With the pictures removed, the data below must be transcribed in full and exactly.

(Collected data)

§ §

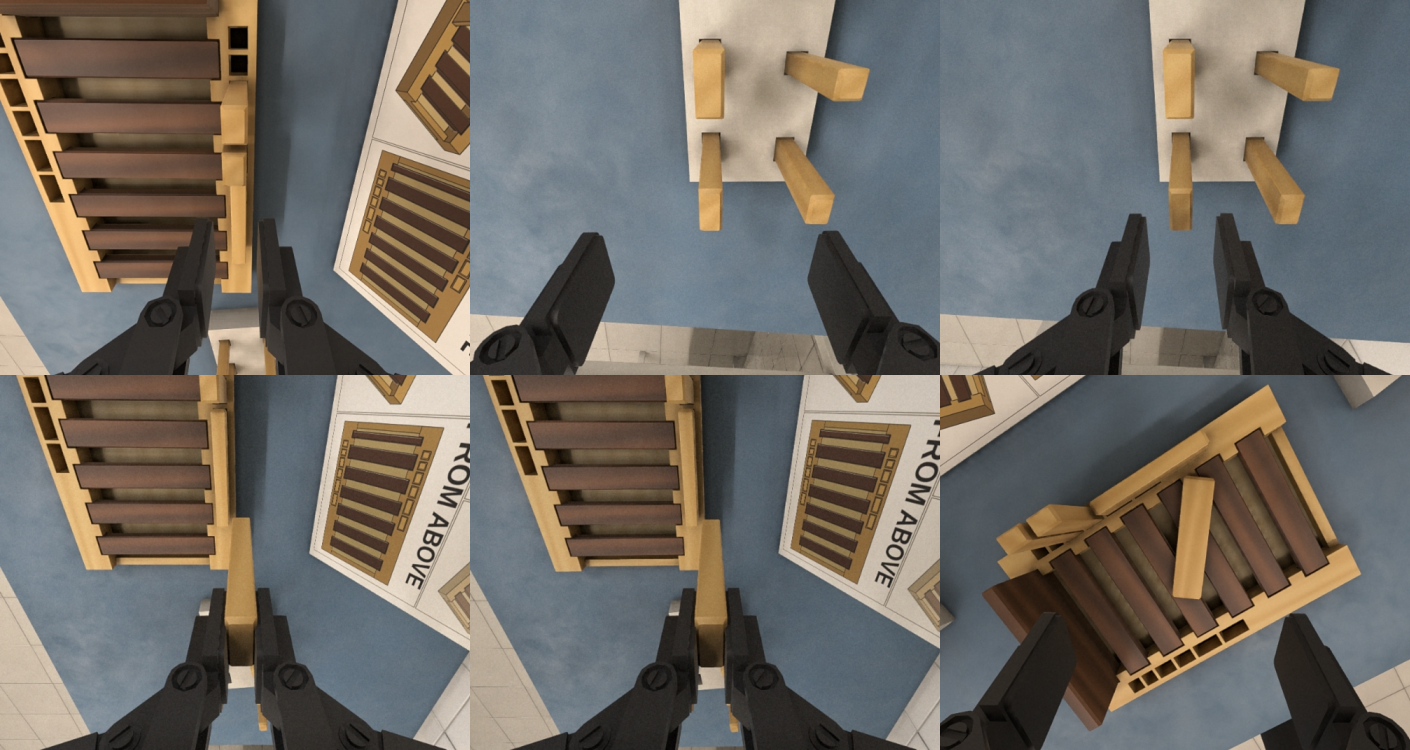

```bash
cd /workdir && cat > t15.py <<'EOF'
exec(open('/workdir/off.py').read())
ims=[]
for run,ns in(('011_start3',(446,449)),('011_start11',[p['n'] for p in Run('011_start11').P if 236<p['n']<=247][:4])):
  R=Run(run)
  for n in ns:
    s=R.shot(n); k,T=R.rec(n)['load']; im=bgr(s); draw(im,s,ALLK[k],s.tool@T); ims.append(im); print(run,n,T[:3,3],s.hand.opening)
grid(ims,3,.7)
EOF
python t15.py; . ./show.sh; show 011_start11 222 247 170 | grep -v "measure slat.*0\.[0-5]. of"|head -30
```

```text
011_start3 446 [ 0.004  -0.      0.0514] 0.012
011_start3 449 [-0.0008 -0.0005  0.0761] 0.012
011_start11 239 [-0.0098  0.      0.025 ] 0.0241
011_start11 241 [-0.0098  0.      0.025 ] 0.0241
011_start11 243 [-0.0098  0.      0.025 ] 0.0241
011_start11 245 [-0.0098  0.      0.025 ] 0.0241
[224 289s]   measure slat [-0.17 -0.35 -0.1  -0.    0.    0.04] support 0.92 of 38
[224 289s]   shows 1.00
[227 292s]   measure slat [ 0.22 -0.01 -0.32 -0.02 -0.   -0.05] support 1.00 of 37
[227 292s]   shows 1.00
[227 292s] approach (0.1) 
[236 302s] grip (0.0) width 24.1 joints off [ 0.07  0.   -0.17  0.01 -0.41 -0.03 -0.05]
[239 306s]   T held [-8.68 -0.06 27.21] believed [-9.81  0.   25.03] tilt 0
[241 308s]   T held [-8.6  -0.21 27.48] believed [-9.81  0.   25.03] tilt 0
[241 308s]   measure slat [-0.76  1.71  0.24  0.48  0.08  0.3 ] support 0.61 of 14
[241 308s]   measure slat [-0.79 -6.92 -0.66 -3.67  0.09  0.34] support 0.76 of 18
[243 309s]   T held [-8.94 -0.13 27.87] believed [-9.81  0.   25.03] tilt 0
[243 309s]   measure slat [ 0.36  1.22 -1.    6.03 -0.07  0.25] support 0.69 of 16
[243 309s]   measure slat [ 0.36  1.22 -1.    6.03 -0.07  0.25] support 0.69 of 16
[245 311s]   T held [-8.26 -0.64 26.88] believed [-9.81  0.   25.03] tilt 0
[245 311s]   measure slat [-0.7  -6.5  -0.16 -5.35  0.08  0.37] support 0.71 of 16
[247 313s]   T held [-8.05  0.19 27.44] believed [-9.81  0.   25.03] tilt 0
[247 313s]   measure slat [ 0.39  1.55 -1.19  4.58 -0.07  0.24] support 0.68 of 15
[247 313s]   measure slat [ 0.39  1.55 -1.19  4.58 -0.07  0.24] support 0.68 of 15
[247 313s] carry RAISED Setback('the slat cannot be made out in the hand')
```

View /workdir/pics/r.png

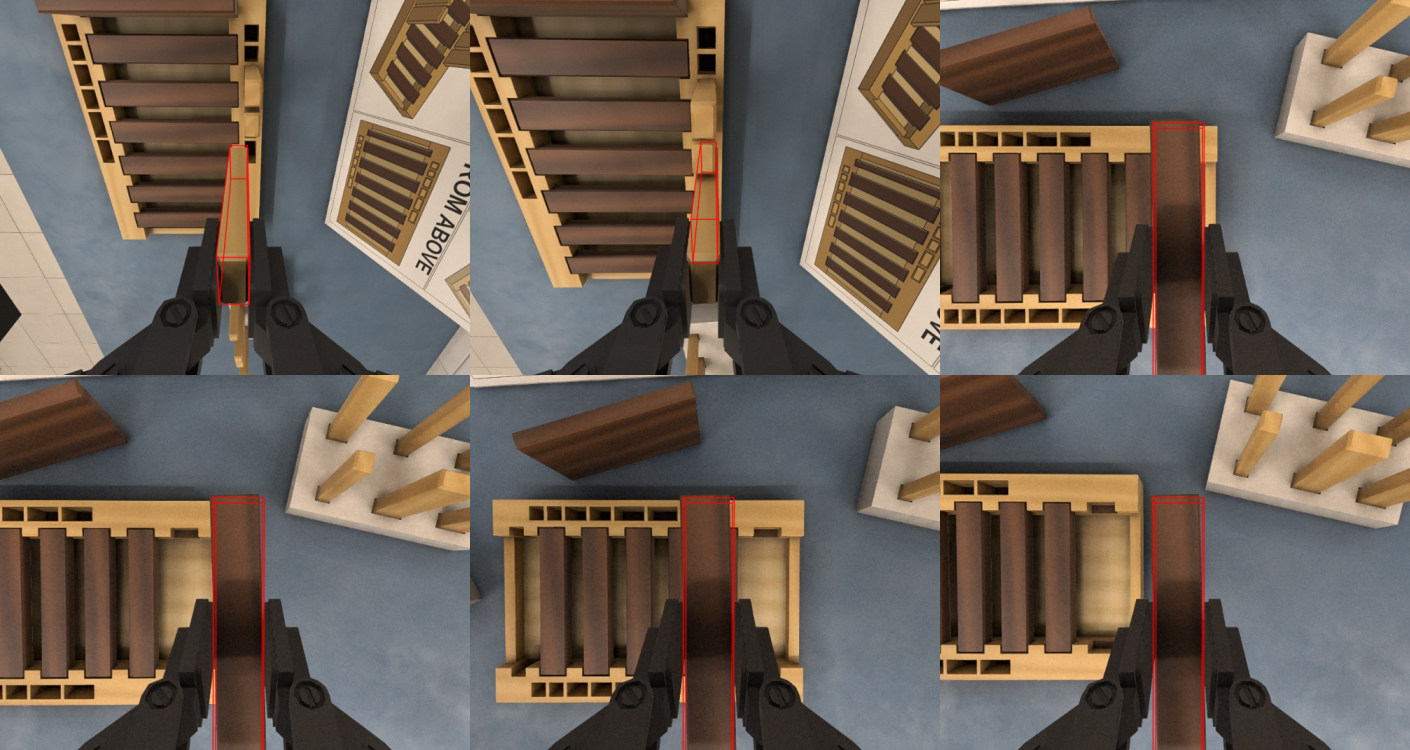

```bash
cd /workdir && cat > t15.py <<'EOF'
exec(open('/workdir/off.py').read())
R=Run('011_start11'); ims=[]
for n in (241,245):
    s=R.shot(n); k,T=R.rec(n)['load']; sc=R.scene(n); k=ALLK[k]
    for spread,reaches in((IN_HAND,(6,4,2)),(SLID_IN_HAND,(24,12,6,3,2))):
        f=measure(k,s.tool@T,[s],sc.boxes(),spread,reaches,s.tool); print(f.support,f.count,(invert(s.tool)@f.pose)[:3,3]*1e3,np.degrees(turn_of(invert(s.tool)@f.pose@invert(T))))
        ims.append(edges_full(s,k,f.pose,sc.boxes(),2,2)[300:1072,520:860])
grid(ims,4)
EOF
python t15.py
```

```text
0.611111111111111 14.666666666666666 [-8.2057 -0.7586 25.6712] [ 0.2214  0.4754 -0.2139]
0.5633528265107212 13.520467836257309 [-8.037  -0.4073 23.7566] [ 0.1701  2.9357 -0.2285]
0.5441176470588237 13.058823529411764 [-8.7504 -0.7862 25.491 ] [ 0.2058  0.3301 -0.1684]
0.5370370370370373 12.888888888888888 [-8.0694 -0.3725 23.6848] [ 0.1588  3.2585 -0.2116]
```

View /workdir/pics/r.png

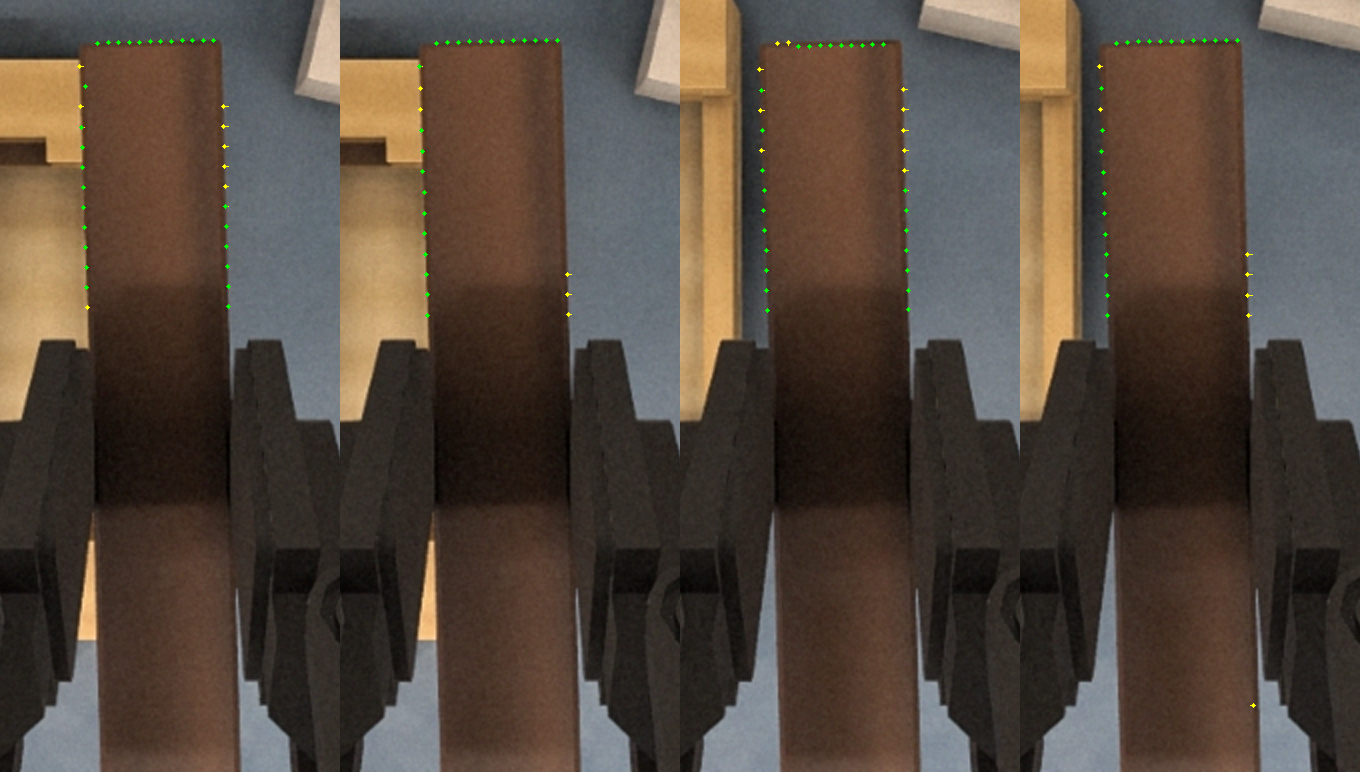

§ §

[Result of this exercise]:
```bash
cd /workdir && cat > t15.py <<'EOF'
exec(open('/workdir/off.py').read())
ims=[]
for run,ns in(('011_start3',(446,449)),('011_start11',[p['n'] for p in Run('011_start11').P if 236<p['n']<=247][:4])):
  R=Run(run)
  for n in ns:
    s=R.shot(n); k,T=R.rec(n)['load']; im=bgr(s); draw(im,s,ALLK[k],s.tool@T); ims.append(im); print(run,n,T[:3,3],s.hand.opening)
grid(ims,3,.7)
EOF
python t15.py; . ./show.sh; show 011_start11 222 247 170 | grep -v "measure slat.*0\.[0-5]. of"|head -30
```

```text
011_start3 446 [ 0.004  -0.      0.0514] 0.012
011_start3 449 [-0.0008 -0.0005  0.0761] 0.012
011_start11 239 [-0.0098  0.      0.025 ] 0.0241
011_start11 241 [-0.0098  0.      0.025 ] 0.0241
011_start11 243 [-0.0098  0.      0.025 ] 0.0241
011_start11 245 [-0.0098  0.      0.025 ] 0.0241
[224 289s]   measure slat [-0.17 -0.35 -0.1  -0.    0.    0.04] support 0.92 of 38
[224 289s]   shows 1.00
[227 292s]   measure slat [ 0.22 -0.01 -0.32 -0.02 -0.   -0.05] support 1.00 of 37
[227 292s]   shows 1.00
[227 292s] approach (0.1) 
[236 302s] grip (0.0) width 24.1 joints off [ 0.07  0.   -0.17  0.01 -0.41 -0.03 -0.05]
[239 306s]   T held [-8.68 -0.06 27.21] believed [-9.81  0.   25.03] tilt 0
[241 308s]   T held [-8.6  -0.21 27.48] believed [-9.81  0.   25.03] tilt 0
[241 308s]   measure slat [-0.76  1.71  0.24  0.48  0.08  0.3 ] support 0.61 of 14
[241 308s]   measure slat [-0.79 -6.92 -0.66 -3.67  0.09  0.34] support 0.76 of 18
[243 309s]   T held [-8.94 -0.13 27.87] believed [-9.81  0.   25.03] tilt 0
[243 309s]   measure slat [ 0.36  1.22 -1.    6.03 -0.07  0.25] support 0.69 of 16
[243 309s]   measure slat [ 0.36  1.22 -1.    6.03 -0.07  0.25] support 0.69 of 16
[245 311s]   T held [-8.26 -0.64 26.88] believed [-9.81  0.   25.03] tilt 0
[245 311s]   measure slat [-0.7  -6.5  -0.16 -5.35  0.08  0.37] support 0.71 of 16
[247 313s]   T held [-8.05  0.19 27.44] believed [-9.81  0.   25.03] tilt 0
[247 313s]   measure slat [ 0.39  1.55 -1.19  4.58 -0.07  0.24] support 0.68 of 15
[247 313s]   measure slat [ 0.39  1.55 -1.19  4.58 -0.07  0.24] support 0.68 of 15
[247 313s] carry RAISED Setback('the slat cannot be made out in the hand')
```

View /workdir/pics/r.png


```bash
cd /workdir && cat > t15.py <<'EOF'
exec(open('/workdir/off.py').read())
R=Run('011_start11'); ims=[]
for n in (241,245):
    s=R.shot(n); k,T=R.rec(n)['load']; sc=R.scene(n); k=ALLK[k]
    for spread,reaches in((IN_HAND,(6,4,2)),(SLID_IN_HAND,(24,12,6,3,2))):
        f=measure(k,s.tool@T,[s],sc.boxes(),spread,reaches,s.tool); print(f.support,f.count,(invert(s.tool)@f.pose)[:3,3]*1e3,np.degrees(turn_of(invert(s.tool)@f.pose@invert(T))))
        ims.append(edges_full(s,k,f.pose,sc.boxes(),2,2)[300:1072,520:860])
grid(ims,4)
EOF
python t15.py
```

```text
0.611111111111111 14.666666666666666 [-8.2057 -0.7586 25.6712] [ 0.2214  0.4754 -0.2139]
0.5633528265107212 13.520467836257309 [-8.037  -0.4073 23.7566] [ 0.1701  2.9357 -0.2285]
0.5441176470588237 13.058823529411764 [-8.7504 -0.7862 25.491 ] [ 0.2058  0.3301 -0.1684]
0.5370370370370373 12.888888888888888 [-8.0694 -0.3725 23.6848] [ 0.1588  3.2585 -0.2116]
```

View /workdir/pics/r.png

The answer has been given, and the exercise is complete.